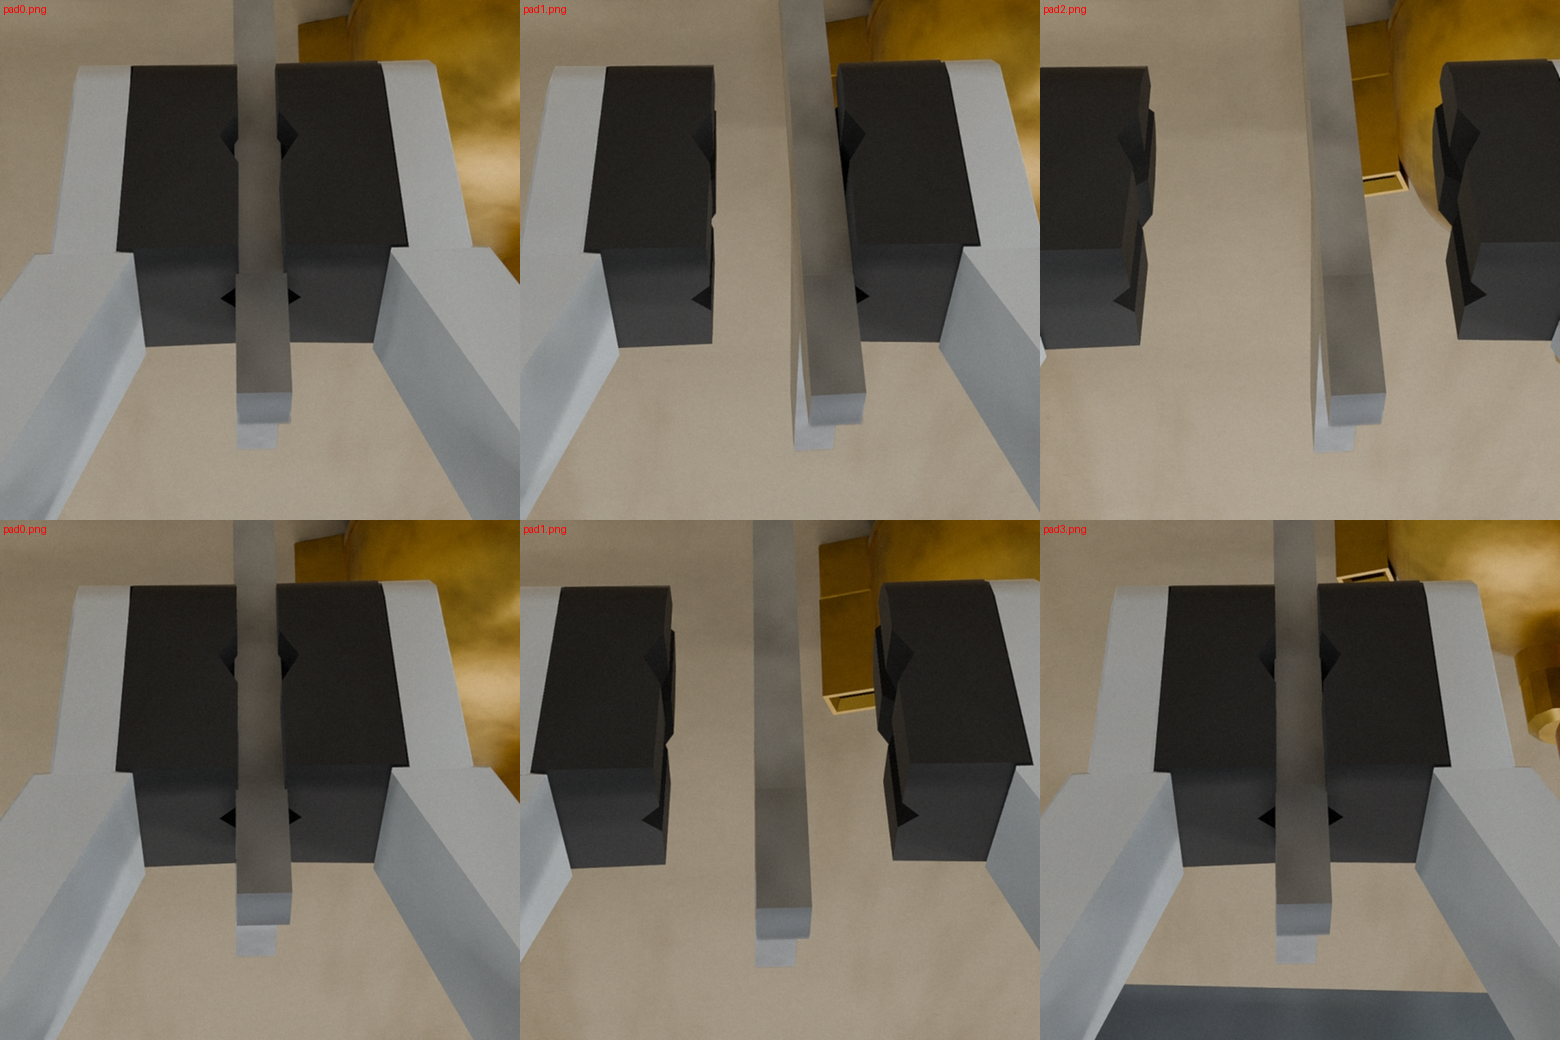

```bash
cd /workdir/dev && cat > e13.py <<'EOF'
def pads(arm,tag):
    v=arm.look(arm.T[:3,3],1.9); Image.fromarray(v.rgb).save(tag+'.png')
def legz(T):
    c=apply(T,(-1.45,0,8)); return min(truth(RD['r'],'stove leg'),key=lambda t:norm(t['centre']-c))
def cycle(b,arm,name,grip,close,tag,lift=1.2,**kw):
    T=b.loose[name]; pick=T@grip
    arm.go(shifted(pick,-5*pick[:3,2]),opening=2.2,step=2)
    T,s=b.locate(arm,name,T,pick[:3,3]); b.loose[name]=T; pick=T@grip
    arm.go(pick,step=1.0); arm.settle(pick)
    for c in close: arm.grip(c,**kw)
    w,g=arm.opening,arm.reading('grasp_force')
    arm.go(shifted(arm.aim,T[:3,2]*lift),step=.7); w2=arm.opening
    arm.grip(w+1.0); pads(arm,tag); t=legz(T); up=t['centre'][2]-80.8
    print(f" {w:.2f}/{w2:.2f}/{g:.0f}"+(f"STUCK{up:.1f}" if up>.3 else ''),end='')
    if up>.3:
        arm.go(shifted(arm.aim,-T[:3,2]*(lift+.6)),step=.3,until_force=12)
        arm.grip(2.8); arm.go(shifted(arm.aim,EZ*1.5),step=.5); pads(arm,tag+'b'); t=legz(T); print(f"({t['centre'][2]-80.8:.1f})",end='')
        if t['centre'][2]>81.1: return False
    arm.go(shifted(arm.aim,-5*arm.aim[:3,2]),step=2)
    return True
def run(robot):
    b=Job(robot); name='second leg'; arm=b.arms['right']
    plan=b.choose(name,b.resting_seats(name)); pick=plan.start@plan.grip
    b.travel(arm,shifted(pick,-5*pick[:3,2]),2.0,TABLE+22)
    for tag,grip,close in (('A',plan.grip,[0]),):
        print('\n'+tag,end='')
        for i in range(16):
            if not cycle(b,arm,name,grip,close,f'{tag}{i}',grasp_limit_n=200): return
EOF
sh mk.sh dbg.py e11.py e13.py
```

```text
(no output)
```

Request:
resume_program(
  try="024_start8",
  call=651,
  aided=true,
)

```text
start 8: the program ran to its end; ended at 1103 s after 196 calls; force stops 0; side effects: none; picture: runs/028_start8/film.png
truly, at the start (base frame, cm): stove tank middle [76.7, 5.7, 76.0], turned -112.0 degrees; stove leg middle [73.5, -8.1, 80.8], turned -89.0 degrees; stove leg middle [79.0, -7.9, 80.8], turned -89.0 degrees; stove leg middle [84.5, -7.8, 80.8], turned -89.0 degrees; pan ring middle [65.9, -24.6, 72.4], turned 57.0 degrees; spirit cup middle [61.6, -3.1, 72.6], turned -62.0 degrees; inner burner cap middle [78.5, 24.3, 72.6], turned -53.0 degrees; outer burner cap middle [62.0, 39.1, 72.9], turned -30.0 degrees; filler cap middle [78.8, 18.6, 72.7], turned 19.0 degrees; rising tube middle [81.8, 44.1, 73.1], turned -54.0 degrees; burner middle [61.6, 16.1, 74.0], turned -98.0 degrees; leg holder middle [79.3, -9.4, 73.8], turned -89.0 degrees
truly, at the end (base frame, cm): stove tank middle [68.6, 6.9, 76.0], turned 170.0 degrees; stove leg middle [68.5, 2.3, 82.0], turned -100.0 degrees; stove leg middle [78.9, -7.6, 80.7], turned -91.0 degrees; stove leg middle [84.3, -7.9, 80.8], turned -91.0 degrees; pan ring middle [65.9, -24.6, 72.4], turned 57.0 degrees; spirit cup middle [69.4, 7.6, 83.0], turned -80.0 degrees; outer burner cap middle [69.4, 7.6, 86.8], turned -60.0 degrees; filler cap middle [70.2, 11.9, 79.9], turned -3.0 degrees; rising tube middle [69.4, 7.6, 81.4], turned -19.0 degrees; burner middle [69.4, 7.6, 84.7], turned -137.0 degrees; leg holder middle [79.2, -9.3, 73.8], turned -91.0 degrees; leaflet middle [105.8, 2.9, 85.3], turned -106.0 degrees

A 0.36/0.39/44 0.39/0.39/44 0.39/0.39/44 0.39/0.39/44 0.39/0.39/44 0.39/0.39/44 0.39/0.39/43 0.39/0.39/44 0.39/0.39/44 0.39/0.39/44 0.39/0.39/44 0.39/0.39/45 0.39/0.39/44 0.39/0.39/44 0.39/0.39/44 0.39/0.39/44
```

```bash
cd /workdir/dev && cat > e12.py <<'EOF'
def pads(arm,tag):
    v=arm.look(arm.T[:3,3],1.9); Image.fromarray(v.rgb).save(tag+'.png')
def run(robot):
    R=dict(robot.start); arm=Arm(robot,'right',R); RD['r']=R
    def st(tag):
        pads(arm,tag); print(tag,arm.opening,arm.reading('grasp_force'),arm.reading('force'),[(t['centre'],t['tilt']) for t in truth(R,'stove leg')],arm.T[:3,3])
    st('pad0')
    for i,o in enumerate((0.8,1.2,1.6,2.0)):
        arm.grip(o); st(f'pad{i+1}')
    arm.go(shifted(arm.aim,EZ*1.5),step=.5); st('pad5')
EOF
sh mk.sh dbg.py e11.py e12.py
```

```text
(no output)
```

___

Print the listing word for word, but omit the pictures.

```bash
cd /workdir/dev && cat > e13.py <<'EOF'
def pads(arm,tag):
    v=arm.look(arm.T[:3,3],1.9); Image.fromarray(v.rgb).save(tag+'.png')
def legz(T):
    c=apply(T,(-1.45,0,8)); return min(truth(RD['r'],'stove leg'),key=lambda t:norm(t['centre']-c))
def cycle(b,arm,name,grip,close,tag,lift=1.2,**kw):
    T=b.loose[name]; pick=T@grip
    arm.go(shifted(pick,-5*pick[:3,2]),opening=2.2,step=2)
    T,s=b.locate(arm,name,T,pick[:3,3]); b.loose[name]=T; pick=T@grip
    arm.go(pick,step=1.0); arm.settle(pick)
    for c in close: arm.grip(c,**kw)
    w,g=arm.opening,arm.reading('grasp_force')
    arm.go(shifted(arm.aim,T[:3,2]*lift),step=.7); w2=arm.opening
    arm.grip(w+1.0); pads(arm,tag); t=legz(T); up=t['centre'][2]-80.8
    print(f" {w:.2f}/{w2:.2f}/{g:.0f}"+(f"STUCK{up:.1f}" if up>.3 else ''),end='')
    if up>.3:
        arm.go(shifted(arm.aim,-T[:3,2]*(lift+.6)),step=.3,until_force=12)
        arm.grip(2.8); arm.go(shifted(arm.aim,EZ*1.5),step=.5); pads(arm,tag+'b'); t=legz(T); print(f"({t['centre'][2]-80.8:.1f})",end='')
        if t['centre'][2]>81.1: return False
    arm.go(shifted(arm.aim,-5*arm.aim[:3,2]),step=2)
    return True
def run(robot):
    b=Job(robot); name='second leg'; arm=b.arms['right']
    plan=b.choose(name,b.resting_seats(name)); pick=plan.start@plan.grip
    b.travel(arm,shifted(pick,-5*pick[:3,2]),2.0,TABLE+22)
    for tag,grip,close in (('A',plan.grip,[0]),):
        print('\n'+tag,end='')
        for i in range(16):
            if not cycle(b,arm,name,grip,close,f'{tag}{i}',grasp_limit_n=200): return
EOF
sh mk.sh dbg.py e11.py e13.py
```

```text
(no output)
```

Request:
resume_program(
  try="024_start8",
  call=651,
  aided=true,
)

```text
start 8: the program ran to its end; ended at 1103 s after 196 calls; force stops 0; side effects: none; picture: runs/028_start8/film.png
truly, at the start (base frame, cm): stove tank middle [76.7, 5.7, 76.0], turned -112.0 degrees; stove leg middle [73.5, -8.1, 80.8], turned -89.0 degrees; stove leg middle [79.0, -7.9, 80.8], turned -89.0 degrees; stove leg middle [84.5, -7.8, 80.8], turned -89.0 degrees; pan ring middle [65.9, -24.6, 72.4], turned 57.0 degrees; spirit cup middle [61.6, -3.1, 72.6], turned -62.0 degrees; inner burner cap middle [78.5, 24.3, 72.6], turned -53.0 degrees; outer burner cap middle [62.0, 39.1, 72.9], turned -30.0 degrees; filler cap middle [78.8, 18.6, 72.7], turned 19.0 degrees; rising tube middle [81.8, 44.1, 73.1], turned -54.0 degrees; burner middle [61.6, 16.1, 74.0], turned -98.0 degrees; leg holder middle [79.3, -9.4, 73.8], turned -89.0 degrees
truly, at the end (base frame, cm): stove tank middle [68.6, 6.9, 76.0], turned 170.0 degrees; stove leg middle [68.5, 2.3, 82.0], turned -100.0 degrees; stove leg middle [78.9, -7.6, 80.7], turned -91.0 degrees; stove leg middle [84.3, -7.9, 80.8], turned -91.0 degrees; pan ring middle [65.9, -24.6, 72.4], turned 57.0 degrees; spirit cup middle [69.4, 7.6, 83.0], turned -80.0 degrees; outer burner cap middle [69.4, 7.6, 86.8], turned -60.0 degrees; filler cap middle [70.2, 11.9, 79.9], turned -3.0 degrees; rising tube middle [69.4, 7.6, 81.4], turned -19.0 degrees; burner middle [69.4, 7.6, 84.7], turned -137.0 degrees; leg holder middle [79.2, -9.3, 73.8], turned -91.0 degrees; leaflet middle [105.8, 2.9, 85.3], turned -106.0 degrees

A 0.36/0.39/44 0.39/0.39/44 0.39/0.39/44 0.39/0.39/44 0.39/0.39/44 0.39/0.39/44 0.39/0.39/43 0.39/0.39/44 0.39/0.39/44 0.39/0.39/44 0.39/0.39/44 0.39/0.39/45 0.39/0.39/44 0.39/0.39/44 0.39/0.39/44 0.39/0.39/44
```

```bash
cd /workdir/dev && cat > e12.py <<'EOF'
def pads(arm,tag):
    v=arm.look(arm.T[:3,3],1.9); Image.fromarray(v.rgb).save(tag+'.png')
def run(robot):
    R=dict(robot.start); arm=Arm(robot,'right',R); RD['r']=R
    def st(tag):
        pads(arm,tag); print(tag,arm.opening,arm.reading('grasp_force'),arm.reading('force'),[(t['centre'],t['tilt']) for t in truth(R,'stove leg')],arm.T[:3,3])
    st('pad0')
    for i,o in enumerate((0.8,1.2,1.6,2.0)):
        arm.grip(o); st(f'pad{i+1}')
    arm.go(shifted(arm.aim,EZ*1.5),step=.5); st('pad5')
EOF
sh mk.sh dbg.py e11.py e12.py
```

```text
(no output)
```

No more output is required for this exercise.